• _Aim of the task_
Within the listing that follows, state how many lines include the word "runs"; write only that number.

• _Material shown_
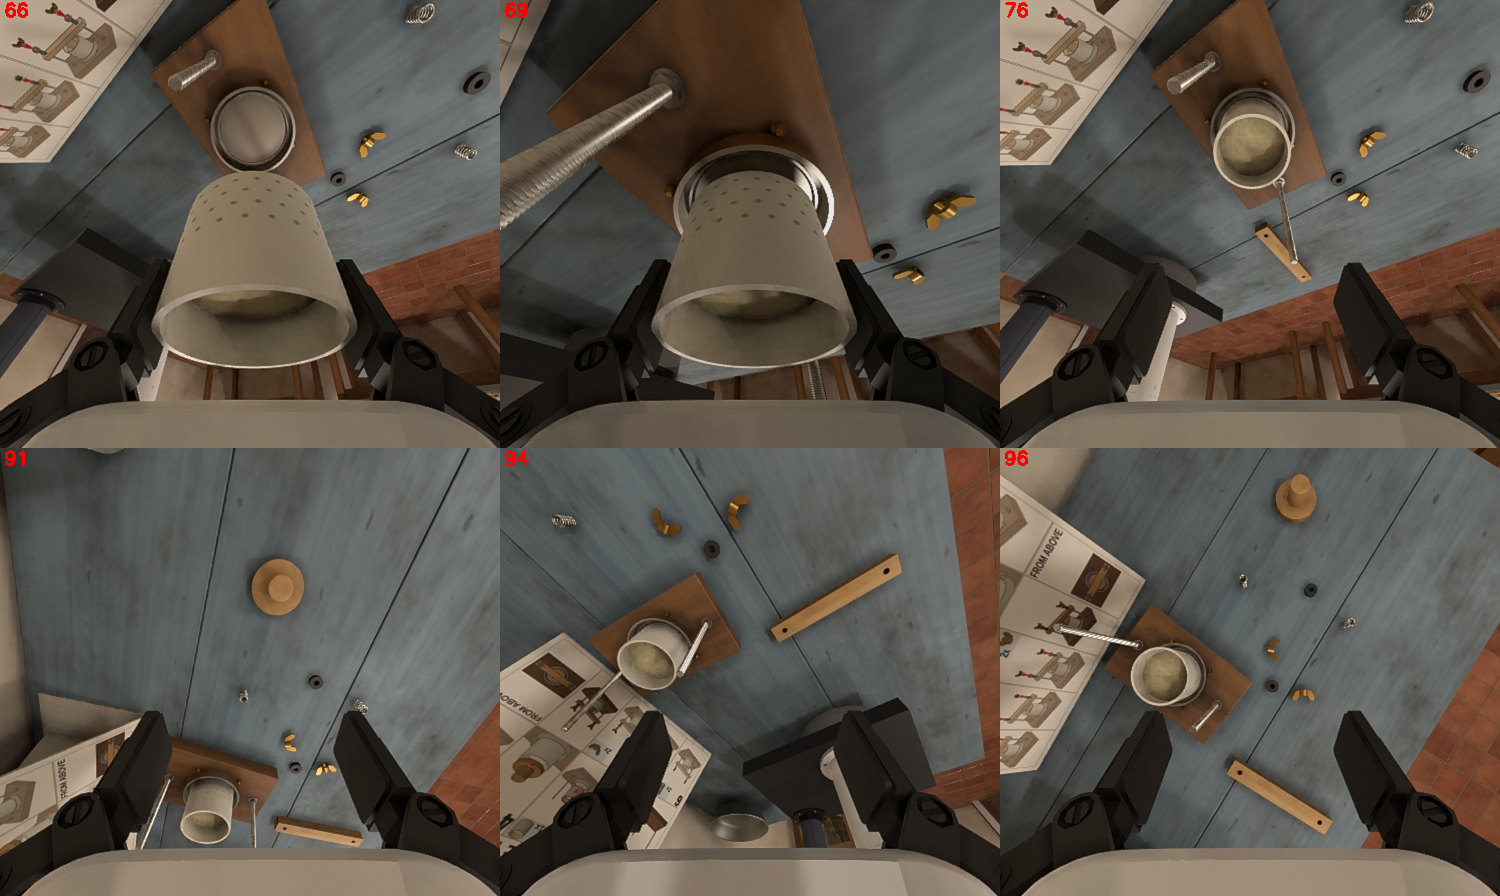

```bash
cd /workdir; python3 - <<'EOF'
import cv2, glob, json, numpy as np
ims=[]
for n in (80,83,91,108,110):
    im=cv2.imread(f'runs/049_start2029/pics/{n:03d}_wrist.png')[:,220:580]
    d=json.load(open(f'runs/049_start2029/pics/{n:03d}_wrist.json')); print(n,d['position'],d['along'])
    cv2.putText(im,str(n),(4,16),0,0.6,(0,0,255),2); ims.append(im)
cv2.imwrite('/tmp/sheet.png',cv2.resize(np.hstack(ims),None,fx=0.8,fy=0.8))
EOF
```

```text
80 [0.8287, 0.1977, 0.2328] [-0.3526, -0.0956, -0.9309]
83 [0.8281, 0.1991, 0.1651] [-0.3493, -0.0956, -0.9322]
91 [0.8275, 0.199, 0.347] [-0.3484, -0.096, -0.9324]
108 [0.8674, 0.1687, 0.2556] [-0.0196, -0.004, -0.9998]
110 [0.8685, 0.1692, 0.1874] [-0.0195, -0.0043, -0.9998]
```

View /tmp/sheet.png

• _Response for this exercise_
2